お一人様をこじらせてるので、焼き肉だって一人で行ける。

食べ放題のお店で、ひとり淡々と肉を焼く。休日のファミリーや、野球終わりの少年たちや、卒業式を終えた仲間たちが集まって行くようなお店だ。

最近は、食べ放題のお店もバリエーションが豊富で、肉の部位も、ロースやハラミ、ホルモンまでいろんなものがある。

味付けも、壺漬け、塩ダレ、味噌など、選択できるので楽しい。1品物も豊富だ。もやしナムル、石焼ビビンバ、テールスープ。素敵なものがい〜っぱい!まるでパワーパフガールズのような、強くてかわいい最強のラインナップだ。

そんな中で、特に好きなもの。それが、ハチノスというホルモンと、チーズささかまだ。ハチノスは、外見が蜂の巣のように見える部位で、噛むほどにタレがうまい。

チーズささかまは、少し炙ればチーズがとろけて香ばしい。ぼくは、一度お店に行くと、2回目以降の注文は、ほとんどハチノスとチーズささかまに絞ってしまう。

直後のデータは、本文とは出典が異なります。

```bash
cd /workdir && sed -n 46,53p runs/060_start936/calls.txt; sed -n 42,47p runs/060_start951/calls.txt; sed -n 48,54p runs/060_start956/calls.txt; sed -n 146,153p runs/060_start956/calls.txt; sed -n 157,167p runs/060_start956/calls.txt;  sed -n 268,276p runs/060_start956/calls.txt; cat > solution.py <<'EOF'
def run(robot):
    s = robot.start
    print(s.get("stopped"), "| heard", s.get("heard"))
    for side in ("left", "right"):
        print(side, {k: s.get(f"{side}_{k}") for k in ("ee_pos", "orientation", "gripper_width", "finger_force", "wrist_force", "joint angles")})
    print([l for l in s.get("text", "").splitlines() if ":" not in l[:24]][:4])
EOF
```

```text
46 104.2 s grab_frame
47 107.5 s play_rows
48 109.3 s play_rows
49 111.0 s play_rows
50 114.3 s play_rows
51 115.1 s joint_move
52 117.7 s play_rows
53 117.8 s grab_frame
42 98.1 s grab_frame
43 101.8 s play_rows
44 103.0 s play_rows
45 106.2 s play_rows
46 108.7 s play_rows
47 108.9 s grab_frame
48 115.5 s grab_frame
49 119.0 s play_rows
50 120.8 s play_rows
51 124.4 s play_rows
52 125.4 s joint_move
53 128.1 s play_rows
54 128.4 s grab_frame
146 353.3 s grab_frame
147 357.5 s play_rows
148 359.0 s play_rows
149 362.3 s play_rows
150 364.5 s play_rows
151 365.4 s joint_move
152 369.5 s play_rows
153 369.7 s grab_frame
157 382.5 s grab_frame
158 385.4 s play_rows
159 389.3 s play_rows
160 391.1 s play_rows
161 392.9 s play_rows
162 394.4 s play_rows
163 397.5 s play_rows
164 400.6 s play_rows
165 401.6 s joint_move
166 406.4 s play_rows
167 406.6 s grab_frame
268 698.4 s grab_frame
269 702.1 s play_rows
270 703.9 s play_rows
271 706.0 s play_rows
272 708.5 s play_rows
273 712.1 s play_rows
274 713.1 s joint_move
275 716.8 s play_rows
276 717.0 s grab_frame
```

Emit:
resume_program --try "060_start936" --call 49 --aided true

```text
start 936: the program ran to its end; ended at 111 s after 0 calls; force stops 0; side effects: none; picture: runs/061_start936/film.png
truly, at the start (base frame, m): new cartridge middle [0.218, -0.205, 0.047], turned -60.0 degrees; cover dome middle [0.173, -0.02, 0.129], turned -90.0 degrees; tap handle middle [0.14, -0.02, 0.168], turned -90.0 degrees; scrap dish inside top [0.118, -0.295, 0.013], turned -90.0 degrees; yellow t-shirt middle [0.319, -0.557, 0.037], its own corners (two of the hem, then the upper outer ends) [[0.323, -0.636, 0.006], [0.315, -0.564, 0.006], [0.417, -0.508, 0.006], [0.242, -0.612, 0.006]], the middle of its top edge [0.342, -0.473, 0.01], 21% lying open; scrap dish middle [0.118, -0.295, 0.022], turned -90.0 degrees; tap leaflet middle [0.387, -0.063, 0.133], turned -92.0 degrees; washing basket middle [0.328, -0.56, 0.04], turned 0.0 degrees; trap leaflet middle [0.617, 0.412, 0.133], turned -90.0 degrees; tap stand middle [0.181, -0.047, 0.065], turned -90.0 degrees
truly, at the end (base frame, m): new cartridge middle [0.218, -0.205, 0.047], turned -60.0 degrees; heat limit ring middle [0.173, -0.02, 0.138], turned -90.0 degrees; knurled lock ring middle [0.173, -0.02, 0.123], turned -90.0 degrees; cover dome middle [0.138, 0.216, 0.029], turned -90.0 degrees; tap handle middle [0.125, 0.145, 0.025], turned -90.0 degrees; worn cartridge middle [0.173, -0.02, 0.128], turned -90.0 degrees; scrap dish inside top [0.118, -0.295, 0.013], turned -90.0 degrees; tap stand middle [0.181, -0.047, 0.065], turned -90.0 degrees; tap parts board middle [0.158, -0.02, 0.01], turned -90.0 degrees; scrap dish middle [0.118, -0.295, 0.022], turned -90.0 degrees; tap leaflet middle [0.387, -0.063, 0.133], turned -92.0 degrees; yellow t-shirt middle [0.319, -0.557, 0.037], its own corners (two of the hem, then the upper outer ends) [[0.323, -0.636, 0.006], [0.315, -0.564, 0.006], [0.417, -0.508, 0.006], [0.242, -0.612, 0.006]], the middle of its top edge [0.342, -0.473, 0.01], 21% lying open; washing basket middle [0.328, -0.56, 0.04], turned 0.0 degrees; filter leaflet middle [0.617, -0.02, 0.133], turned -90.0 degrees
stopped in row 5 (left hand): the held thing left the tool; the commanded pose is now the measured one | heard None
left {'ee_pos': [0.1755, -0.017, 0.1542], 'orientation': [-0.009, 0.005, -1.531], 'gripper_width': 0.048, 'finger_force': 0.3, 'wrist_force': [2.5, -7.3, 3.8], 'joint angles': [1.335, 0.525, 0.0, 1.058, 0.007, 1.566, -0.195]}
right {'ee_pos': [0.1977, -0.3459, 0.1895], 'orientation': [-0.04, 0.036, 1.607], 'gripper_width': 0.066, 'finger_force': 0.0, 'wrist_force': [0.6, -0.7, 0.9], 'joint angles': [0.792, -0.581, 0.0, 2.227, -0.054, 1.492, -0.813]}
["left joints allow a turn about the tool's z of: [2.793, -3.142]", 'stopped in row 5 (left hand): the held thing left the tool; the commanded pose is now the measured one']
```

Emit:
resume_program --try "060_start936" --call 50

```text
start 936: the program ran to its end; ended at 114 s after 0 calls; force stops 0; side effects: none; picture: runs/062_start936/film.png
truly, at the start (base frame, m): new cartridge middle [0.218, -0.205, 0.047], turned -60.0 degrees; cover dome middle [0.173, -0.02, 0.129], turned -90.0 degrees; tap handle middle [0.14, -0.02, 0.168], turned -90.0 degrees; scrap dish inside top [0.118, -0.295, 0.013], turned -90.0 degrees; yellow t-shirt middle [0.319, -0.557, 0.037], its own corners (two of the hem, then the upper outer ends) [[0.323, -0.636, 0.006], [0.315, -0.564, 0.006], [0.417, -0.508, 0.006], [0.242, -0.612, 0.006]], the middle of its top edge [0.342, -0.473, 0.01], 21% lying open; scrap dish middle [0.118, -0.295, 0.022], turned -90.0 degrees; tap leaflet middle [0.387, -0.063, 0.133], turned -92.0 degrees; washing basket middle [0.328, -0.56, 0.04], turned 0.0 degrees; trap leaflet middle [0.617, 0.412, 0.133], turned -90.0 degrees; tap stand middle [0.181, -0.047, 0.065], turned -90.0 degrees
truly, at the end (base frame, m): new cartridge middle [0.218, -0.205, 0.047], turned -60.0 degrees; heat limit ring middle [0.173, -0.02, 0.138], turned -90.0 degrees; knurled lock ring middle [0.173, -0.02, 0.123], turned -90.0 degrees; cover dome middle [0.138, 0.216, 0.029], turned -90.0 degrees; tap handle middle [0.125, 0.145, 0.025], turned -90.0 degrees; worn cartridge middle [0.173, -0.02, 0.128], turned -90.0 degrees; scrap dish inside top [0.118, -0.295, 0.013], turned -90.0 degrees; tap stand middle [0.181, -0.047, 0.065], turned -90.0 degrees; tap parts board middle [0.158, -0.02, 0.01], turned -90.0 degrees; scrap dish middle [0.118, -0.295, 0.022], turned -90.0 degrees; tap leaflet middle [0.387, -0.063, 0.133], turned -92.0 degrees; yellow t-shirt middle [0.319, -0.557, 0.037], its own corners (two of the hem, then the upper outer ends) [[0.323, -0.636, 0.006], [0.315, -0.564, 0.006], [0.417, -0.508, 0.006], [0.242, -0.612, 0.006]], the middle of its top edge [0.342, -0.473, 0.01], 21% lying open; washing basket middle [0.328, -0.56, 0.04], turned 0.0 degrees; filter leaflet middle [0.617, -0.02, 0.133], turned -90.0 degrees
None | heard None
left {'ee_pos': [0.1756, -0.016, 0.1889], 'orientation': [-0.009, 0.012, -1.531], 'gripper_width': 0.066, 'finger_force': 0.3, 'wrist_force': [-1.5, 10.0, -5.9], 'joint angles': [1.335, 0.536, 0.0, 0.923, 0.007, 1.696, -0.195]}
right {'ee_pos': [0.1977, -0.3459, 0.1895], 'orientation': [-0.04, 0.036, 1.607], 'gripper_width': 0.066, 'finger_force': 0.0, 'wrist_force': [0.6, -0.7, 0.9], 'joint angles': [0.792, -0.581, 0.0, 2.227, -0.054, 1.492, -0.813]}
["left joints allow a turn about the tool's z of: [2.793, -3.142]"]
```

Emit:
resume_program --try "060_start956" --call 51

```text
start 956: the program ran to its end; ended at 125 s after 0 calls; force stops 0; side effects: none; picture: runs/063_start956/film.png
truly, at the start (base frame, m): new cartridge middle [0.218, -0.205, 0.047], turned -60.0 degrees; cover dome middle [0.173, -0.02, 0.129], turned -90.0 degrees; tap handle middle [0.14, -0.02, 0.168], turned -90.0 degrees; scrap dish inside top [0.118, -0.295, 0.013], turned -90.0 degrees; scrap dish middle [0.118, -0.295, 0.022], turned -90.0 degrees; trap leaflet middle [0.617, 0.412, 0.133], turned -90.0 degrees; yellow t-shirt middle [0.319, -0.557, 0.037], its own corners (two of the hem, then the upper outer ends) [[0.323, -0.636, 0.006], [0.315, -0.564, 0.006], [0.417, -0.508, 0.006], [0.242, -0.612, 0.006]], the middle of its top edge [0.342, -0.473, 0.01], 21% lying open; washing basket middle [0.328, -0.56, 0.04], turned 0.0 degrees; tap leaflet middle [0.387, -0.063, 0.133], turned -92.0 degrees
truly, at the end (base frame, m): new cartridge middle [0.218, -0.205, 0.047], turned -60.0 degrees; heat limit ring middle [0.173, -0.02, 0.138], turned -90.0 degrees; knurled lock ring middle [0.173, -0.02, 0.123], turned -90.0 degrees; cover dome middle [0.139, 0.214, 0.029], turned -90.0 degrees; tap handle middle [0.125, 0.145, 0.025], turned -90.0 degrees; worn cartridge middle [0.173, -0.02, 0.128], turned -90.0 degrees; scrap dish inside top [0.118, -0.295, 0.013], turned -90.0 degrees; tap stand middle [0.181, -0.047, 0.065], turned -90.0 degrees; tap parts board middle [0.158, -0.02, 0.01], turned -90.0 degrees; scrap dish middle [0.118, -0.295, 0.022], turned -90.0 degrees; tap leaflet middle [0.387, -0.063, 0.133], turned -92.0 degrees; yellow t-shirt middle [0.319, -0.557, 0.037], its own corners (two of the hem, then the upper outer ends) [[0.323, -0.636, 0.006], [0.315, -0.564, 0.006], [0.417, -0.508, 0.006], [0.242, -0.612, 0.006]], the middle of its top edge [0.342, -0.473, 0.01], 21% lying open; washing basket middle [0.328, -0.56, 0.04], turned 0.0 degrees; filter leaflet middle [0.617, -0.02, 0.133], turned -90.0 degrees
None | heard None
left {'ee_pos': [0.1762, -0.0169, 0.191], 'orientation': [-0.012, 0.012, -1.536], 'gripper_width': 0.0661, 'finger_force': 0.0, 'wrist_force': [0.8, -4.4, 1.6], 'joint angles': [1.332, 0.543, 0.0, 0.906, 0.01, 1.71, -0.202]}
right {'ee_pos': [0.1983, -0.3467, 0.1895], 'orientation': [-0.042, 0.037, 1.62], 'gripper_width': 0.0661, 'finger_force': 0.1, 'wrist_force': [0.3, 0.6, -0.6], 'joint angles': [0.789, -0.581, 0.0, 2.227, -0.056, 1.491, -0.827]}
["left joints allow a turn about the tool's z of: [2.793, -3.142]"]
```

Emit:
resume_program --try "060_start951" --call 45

それぐらい、この2品が好きだ。


もしぼくが、あのお店のバイトだったとしたら、きっと自分に「ハチノス」か「ささかま」というあだ名を付けるに違いない。もしくは、「チーズハチノス」でもいい。恐らく人気ランキングではCクラスに沈んでいるだろう、マイナーなこの2品の存続を支えているのは「チーズハチノス」ことぼくに違いない。


突然だが、うちの母親は声がでかい。

あと、焼肉屋に来ているファミリーも声がでかい。みんなが楽しげに、肉が焼ける音に負けないよう大きな声で話をしている。

特に、「ほら、タレが袖につくから!!」とか「ほら!玉ねぎも食べなさい!」と声をあげているのは、いつもお母さんだ。ジュージューというシズル音をかき消すかのように聞こえてくる、よその家の生活感に耳を貸すのは面白い。

夏休みの宿題がどうとか、習いごとの練習がどうとか、焼き肉を食べながら、いつもお母さんは子どもにとって都合の悪いことを議題にあげる。

焼き肉という幸福と、お勉強という面倒が、ぶつかりあってプラスマイナスゼロ。もしくは、幸福が勝つぐらいのちょっとしたバランスが聞いていて楽しい。子どもはお母さんの話を聞いてるようで聞いてなく、お母さんは子どもを怒ってるようで怒っていない。


きっと、焼き肉食べ放題は、家族にとって「ご褒美」なのだ。それを分かった上で、みんながちょっと都合の悪い話題を卓上にあげる、いや、網の上に乗せる。そんなお母さんの心情がすごく好きだ。


でも、たまに声が大きすぎるお母さんもいる。

〇〇さん宅の旅行先がどうとか、時には、友だちの家の悪口になるようなことを話している人がいる。我が家を飛び出して、プライベートにズカズカと入り込む話は聞いていて救いがない。

あと、喋りすぎて喉が渇くのか、ドリンクバーの頻度も多い。何回も、何回も、ドリンクバーへ行く。まぁ、これは偏見だ。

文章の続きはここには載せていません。